King Caucus is a great monarch, however; it would be a mistake to despise him, and conventions are dear to the American people—at least it would seem so, to judge from their number. Since I have been in America there have been sitting, besides doubtless a hundred others, the names of which I have not noticed, the Philadelphia “Copper Johnson Wigwam,” or assembly of the Presidential party (of which the Radicals say that it is but “the Copperhead organization with a fresh snout”), a dentists’ convention, a phrenological convention, a pomological congress, a school-teachers’ convention, a Fenian convention, an eight-hour convention, an insurance companies’ convention, and a loyal soldiers’ convention. One is tempted to think of the assemblies of ’48 in Paris, and of the caricatures representing the young bloods of the Paris Jockey Club being addressed by their President as “Citoyens Vicomtes,” whereas, when the café waiters met in their congress, it was “Messieurs les Garçons-limonadiers.”
The pomological convention was an extremely jovial one, all the horticulturists being whisky-growers themselves, and having a proper wish to compare their own with their neighbors’ “Bourbon” or “old Rye.” Caucuses (or cauci: which is it?) of this kind suggest a derivation of this name for what many consider a low American proceeding, from an equally low Latin word of similar sound and spelling. In spite of the phrase “a dry caucus” being not unknown in the temperance State of Maine, many might be inclined to think that caucuses, if not exactly vessels of grace, were decidedly “drinking vessels;” but Americans tell you that the word is derived from the phrase a “caulker‘s meeting,” caulkers being peculiarly given to noise.
The cry against conventions is only a branch of that against “politicians,” which is continually being raised by the adherents of the side which happens at the moment to be the weaker, and which evidently helps to create the evils against which its authors are protesting. It is now the New York Democrats who tell such stories as that of the Columbia District census-taker going to the Washington house of a wealthy Boston man to find out his religious tenets. The door was opened by a black boy, to whom the white man began: “What‘s your name?” “Sambo, sah, am my Christian name.” “Wall, Sambo, is your master a Christian?” To which Sambo‘s indignant answer was: “No, sah! Mass member ob Congress, sah!” When the Democrats were in power, it was the Republicans of Boston and the Cambridge professors who threw out sly hints, and violent invectives too, against the whole tribe of “politicians.” Such unreasoning outcries are to be met only by bare facts; but were a jury of readers of the debates in Parliament and in Congress to be impaneled to decide whether political immorality were not more rife in England than in America, I should, for my part, look forward with anxiety to the result.

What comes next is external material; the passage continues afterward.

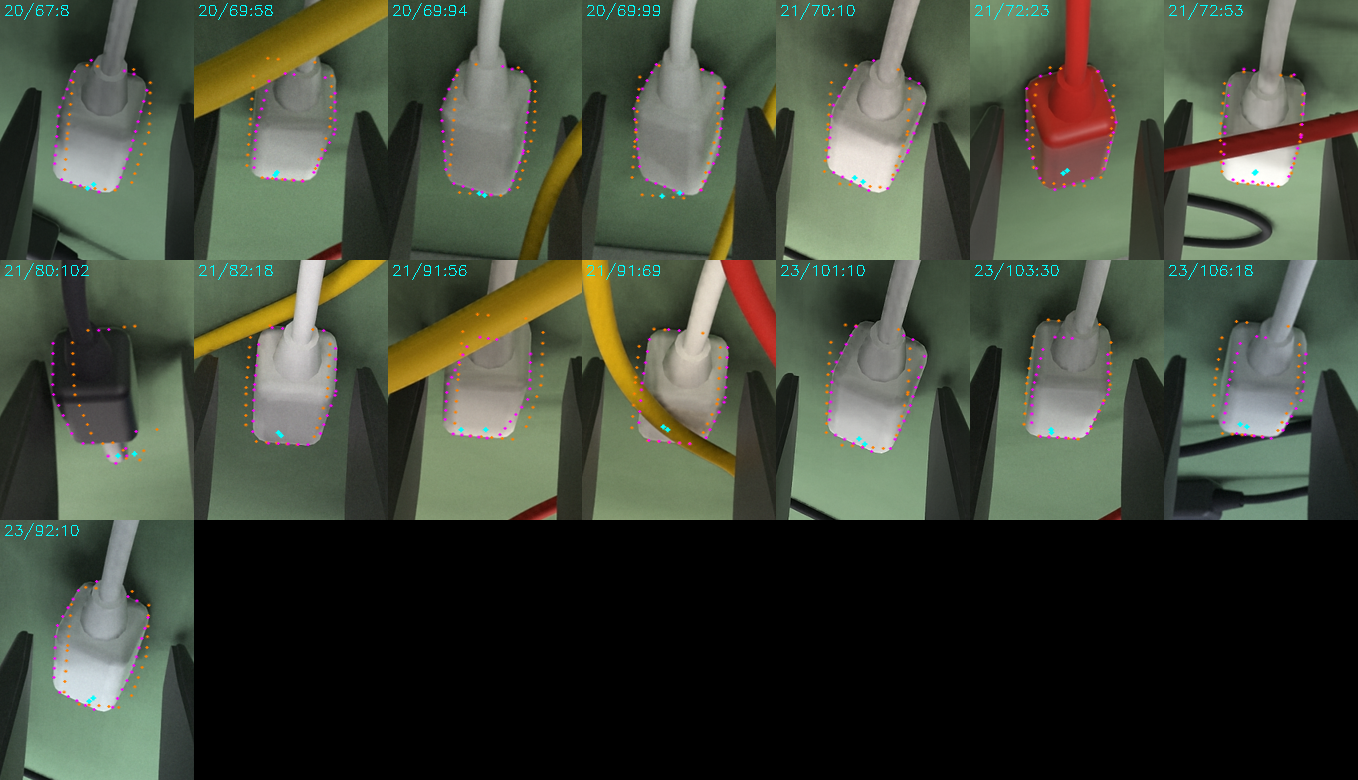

The organization of the Republican party is hugely powerful; it has its branches in every township and district in the Union; but it is strong, not in the wiles of crafty plotters, not in the devices of unknown politicians, but in the hearts of the loyal people of the country. If there were nothing else to be said to Englishmen on the state of parties in America, it should be sufficient to point out that, while the “Democracy” claim the Mozart faction of New York and the shoddy aristocracy, the pious New Englanders and their sons in the Northwest are, by a vast majority, Republicans; and no “side issues” should be allowed to disguise the fact that the Democratic is the party of New York, the Republican the party of America.